Wichman went to downtown Austin to his office every day for 30 days. They made her a mask and laid her on a metal table. Using the mask they did a specific radiation that went right to the tumor and here she is today.
“At that time they did not know how to treat aggressive breast cancer,” Wichman said. “I was just lucky to get that cell transplant and that it kept it away for so long. Then in 2008 when it was in my brain my doctor told me I need to get my will in order because there was no promise it would work and here I am.
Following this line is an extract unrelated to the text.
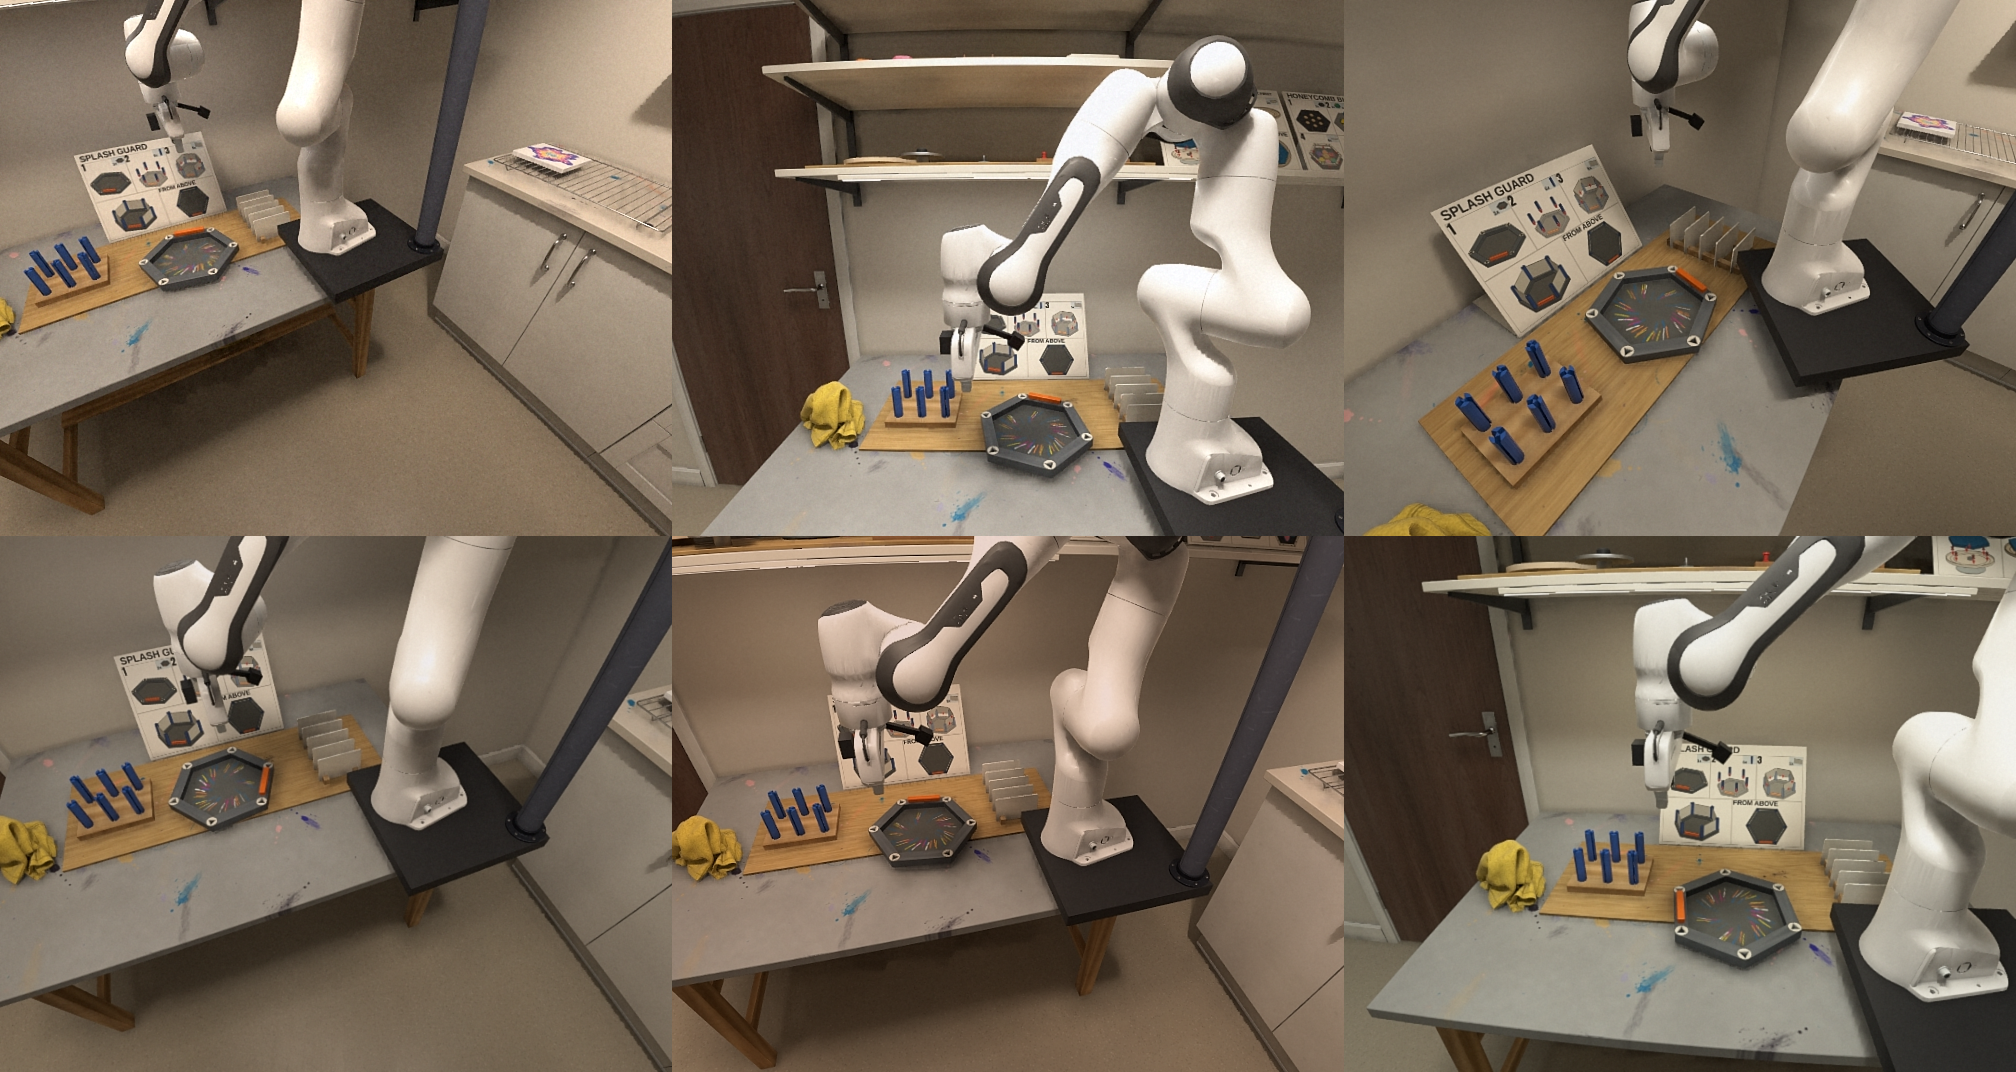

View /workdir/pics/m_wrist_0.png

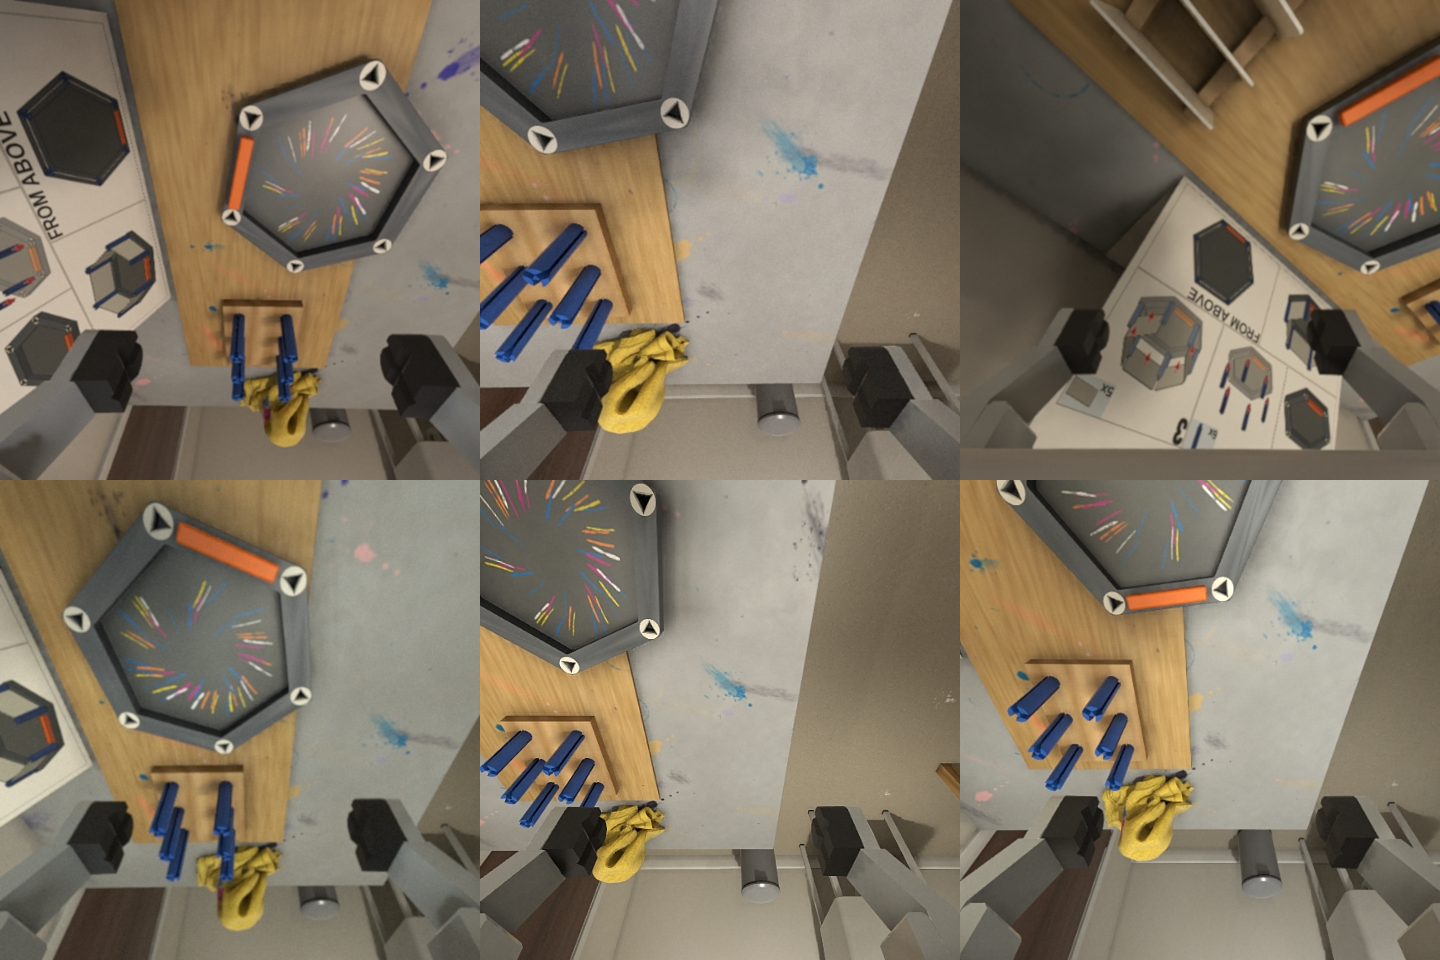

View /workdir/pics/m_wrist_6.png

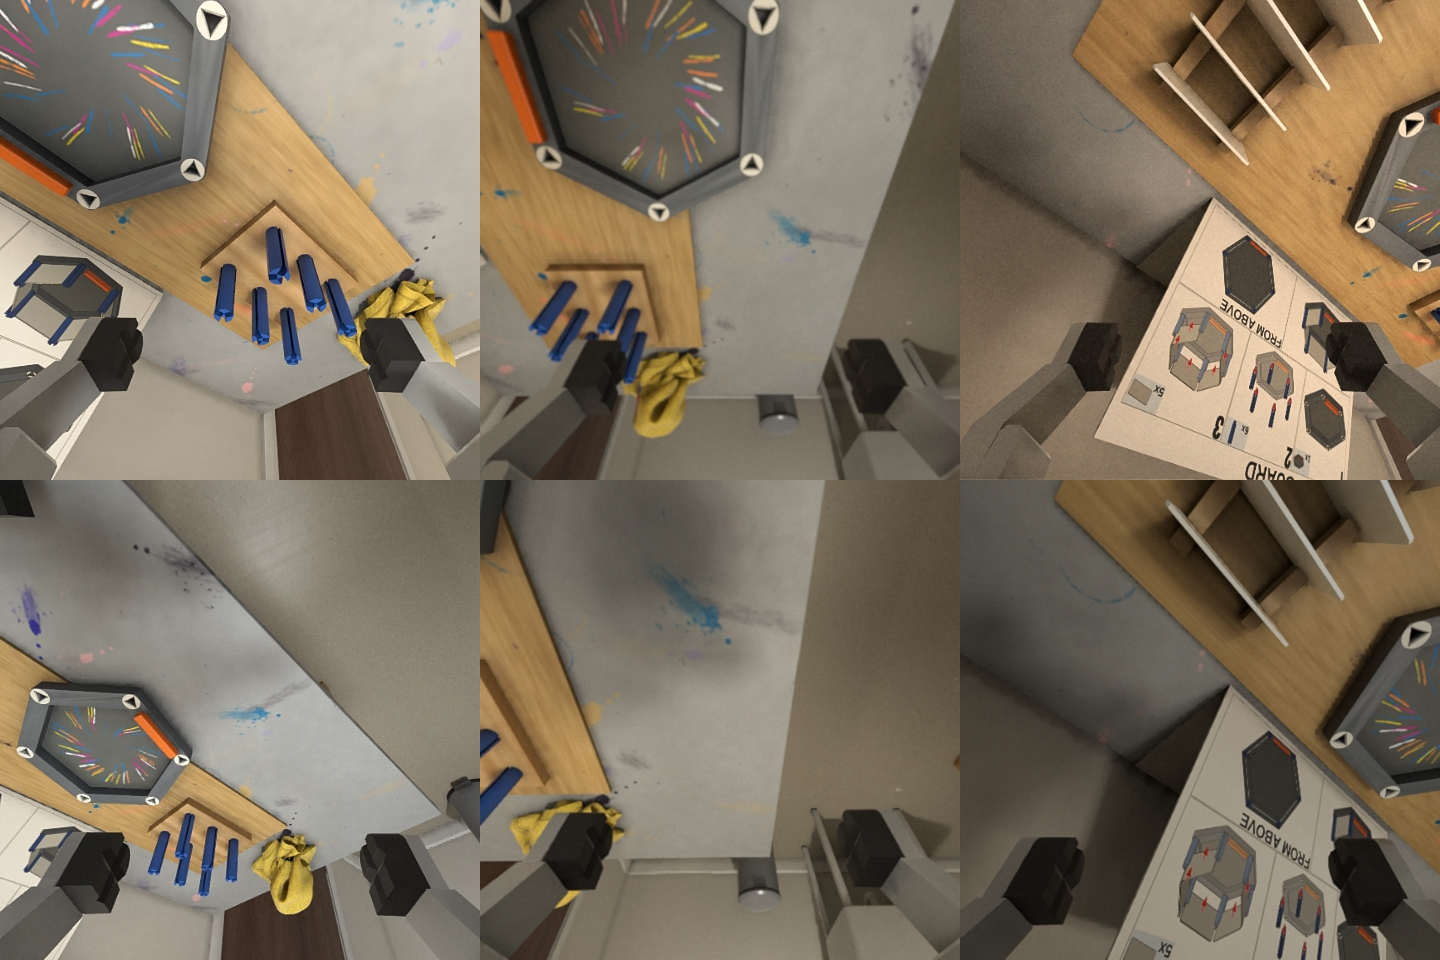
Wichman works only on B days. She’s eating right, exercising, and taking care of herself. She thinks the stress of a teacher contributed to the cause of her cancer.
“I have a wonderful husband,” Wichman said. “My husband is my rock. When I was at Baylor getting the stem cell transplant there were weeks where I had fluid coming out of every orifice of my body. My nose was bleeding and I was throwing up, but he helped me, he took care of me. When he went back to work my mother and my dad came helped too. He’s been through everything with me and I’m really happy to have him as my husband.”
Keeping a positive attitude and the will to talk about it is helpful. Wichman had her moments of feeling down, but she knew that in the end it would all be worth it.
“I try to have fun with what I have,” Wichman said. “Use your disability or whatever it is to your benefit.”